How school will change in a world where every student can have a personal tutor powered by artificial intelligence? This question was answered by Jayna Devani, Education Lead for Europe, North Africa and the Middle East of OpenAI, and Antonio Pisante, CEO of Yellow Tech and President of AIFIA, in a video interview published on the YouTube channel of Andrea Muzii, former world memory champion and founder of Accademia Atena.
The message is clear: theAI will not replace the teacherbut it will make possible a Personalized tutoring at scale and a more accessible, flexible and inclusive learning.
Italy at the center of OpenAI’s educational strategy
During the interview, Devani underlined how Italy is playing a key role in the global strategy of OpenAI per l’education. OpenAI has in fact signed a framework agreement with the CRUIwhich represents 1.2 million students and 200,000 faculty and staff, as well as partnerships with major universities such as Bocconi University. “We are here in Italy to listen, learn and understand how i use cases in teaching and learning are truly supporting teachers and students, and then amplifying them to the rest of the world,” Devani explained, citing the main use case of ChatGPT: learning.
Democratic tutoring and impact on teachers’ work
Pisante, on the other hand, recounted the experience of Yellow Techwhich has already collaborated with over 500 high schools nationwide. “The biggest impact of AI on students is personalized tutoring. For the first time, everyone can have a tutor who adapts to their pace and their level of knowledge. Personalized tutoring has always been one of the most effective ways to learn, but it has never been democratic. With AI it becomes so.”
According to Pisante, AI is already changing even the daily work of people teachers in three main dimensions: productivity (faster preparation of lessons, materials, exercises and corrections), teaching quality (more targeted, updated and rich content) e rethinking the evaluation. Traditional homework, he noted, loses meaning if a student can delegate everything to AI; this is why many schools are experimenting oral interviewsclassroom activities, and assignments that explicitly integrate AI into the process.

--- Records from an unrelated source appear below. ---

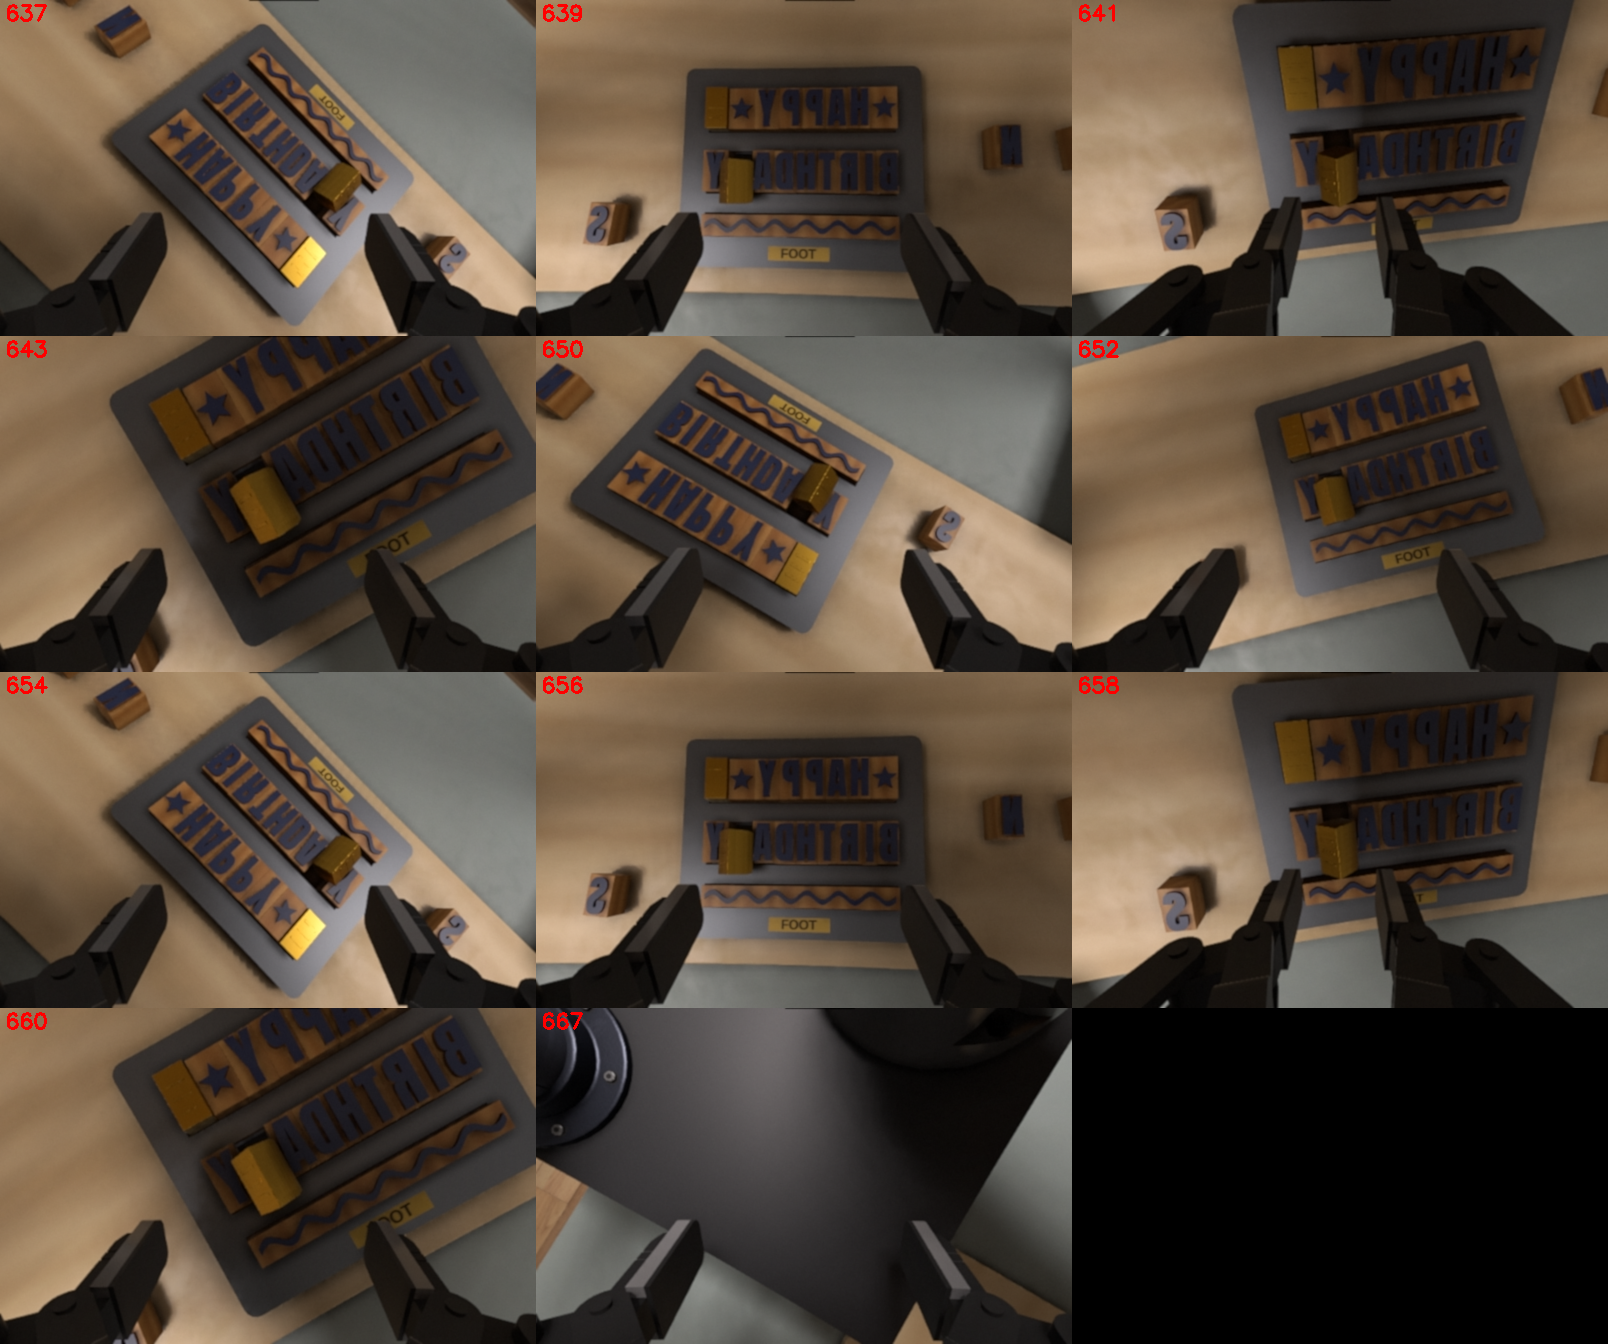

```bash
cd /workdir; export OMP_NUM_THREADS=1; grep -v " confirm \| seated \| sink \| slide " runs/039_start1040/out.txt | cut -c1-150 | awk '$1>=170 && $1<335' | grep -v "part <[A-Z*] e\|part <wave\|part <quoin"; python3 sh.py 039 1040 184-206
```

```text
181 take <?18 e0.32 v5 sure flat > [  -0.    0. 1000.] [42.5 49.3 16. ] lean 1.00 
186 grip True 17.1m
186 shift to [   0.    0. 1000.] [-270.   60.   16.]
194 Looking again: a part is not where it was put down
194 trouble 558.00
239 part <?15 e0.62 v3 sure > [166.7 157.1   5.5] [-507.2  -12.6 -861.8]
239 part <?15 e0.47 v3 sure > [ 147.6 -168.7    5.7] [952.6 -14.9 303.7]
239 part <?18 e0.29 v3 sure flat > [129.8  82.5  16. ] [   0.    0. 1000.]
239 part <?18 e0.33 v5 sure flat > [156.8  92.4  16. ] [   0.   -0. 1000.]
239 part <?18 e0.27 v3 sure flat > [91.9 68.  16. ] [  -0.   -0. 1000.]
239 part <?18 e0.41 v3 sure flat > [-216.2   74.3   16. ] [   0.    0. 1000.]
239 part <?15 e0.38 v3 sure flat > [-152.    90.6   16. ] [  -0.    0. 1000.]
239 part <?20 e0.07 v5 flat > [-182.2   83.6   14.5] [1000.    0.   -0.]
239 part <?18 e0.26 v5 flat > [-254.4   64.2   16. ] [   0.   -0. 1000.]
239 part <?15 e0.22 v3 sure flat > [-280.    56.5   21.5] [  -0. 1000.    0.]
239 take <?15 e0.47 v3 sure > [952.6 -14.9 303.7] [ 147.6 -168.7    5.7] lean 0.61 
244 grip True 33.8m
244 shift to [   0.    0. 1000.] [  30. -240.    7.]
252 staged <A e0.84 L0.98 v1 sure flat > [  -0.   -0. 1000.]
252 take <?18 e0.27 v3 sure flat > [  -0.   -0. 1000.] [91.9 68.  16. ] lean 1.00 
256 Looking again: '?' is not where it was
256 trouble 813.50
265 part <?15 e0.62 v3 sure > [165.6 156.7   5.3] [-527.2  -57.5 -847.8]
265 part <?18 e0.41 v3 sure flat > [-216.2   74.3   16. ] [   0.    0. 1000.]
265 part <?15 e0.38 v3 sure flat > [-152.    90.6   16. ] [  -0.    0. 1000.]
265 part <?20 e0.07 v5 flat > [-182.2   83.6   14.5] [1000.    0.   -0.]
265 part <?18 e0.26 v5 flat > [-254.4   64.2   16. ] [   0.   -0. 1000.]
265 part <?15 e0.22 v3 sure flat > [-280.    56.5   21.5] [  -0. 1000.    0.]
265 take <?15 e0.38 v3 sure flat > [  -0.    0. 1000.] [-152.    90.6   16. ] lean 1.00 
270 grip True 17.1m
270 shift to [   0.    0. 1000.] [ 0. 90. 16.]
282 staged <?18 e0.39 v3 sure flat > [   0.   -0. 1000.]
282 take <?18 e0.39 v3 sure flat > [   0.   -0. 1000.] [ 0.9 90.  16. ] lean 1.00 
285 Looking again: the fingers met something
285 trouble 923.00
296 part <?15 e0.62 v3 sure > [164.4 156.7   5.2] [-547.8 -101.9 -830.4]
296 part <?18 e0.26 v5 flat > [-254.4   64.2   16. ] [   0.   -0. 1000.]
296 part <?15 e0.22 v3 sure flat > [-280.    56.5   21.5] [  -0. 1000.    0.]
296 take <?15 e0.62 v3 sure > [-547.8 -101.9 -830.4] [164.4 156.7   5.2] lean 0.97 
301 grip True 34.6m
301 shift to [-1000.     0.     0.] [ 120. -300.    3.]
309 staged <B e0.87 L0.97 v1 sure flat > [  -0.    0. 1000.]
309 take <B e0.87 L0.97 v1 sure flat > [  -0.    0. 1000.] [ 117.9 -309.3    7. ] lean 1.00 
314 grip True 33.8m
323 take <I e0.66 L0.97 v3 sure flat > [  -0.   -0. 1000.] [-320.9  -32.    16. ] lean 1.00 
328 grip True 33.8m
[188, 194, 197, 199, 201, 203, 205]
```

The central role of the teacher and co-planning
Both for OpenAI that for Yellow Tech il role of the teacher will remain central. Devani described the work of OpenAI’s Education team as “a support for teachersnot a replacement”. He explained that OpenAI collaborates with schools, universities and Ministries of Education to share a vision on the evolution of technology, bring teachers the best practice already underway in other countries e co-design the use of AI in the classroom. “It is not our job to say how, when and why to use AI in schools. We want to build a general-purpose technology and co-design its adoption together with the experts, i.e. teachers.” He cited the example of a digital marketing teacher who, using the ChatGPT voice mode as a feedback assistant during student presentations, it integrates AI into the evaluation without replacing your own judgment.
Ethics, transparency and the future of learning
One of the most sensitive topics addressed in the interview is that of trust in the education system in the presence of AI. Pisante explained that AI must be put at the service of those who have educational competenceunderlining that the human being always remains responsible for the dimension relational, motivational and psychological. He then reiterated the importance of integrity and transparencyso that students and families understand the objectives and operating logic of AI tools. Among the operational proposals: avoid invasive data collectionguarantee students the possibility to opt out of training data and make visible the system prompt in schools. Another key theme is the risk of mental laziness. Devani explained that OpenAI is investing in longitudinal studies to measure if and how AI can improve skills such as critical thinking. He then spoke about the launch of the Study Mode in ChatGPTa method which, rather than providing the answer immediately, applies pedagogical principles, pushing the student to think. For the future, Devani imagines highly personalized learning paths e natively AI educational communitieswith governments, teachers and tech companies committed to redesigning curricula, ethical standards and assessment methods.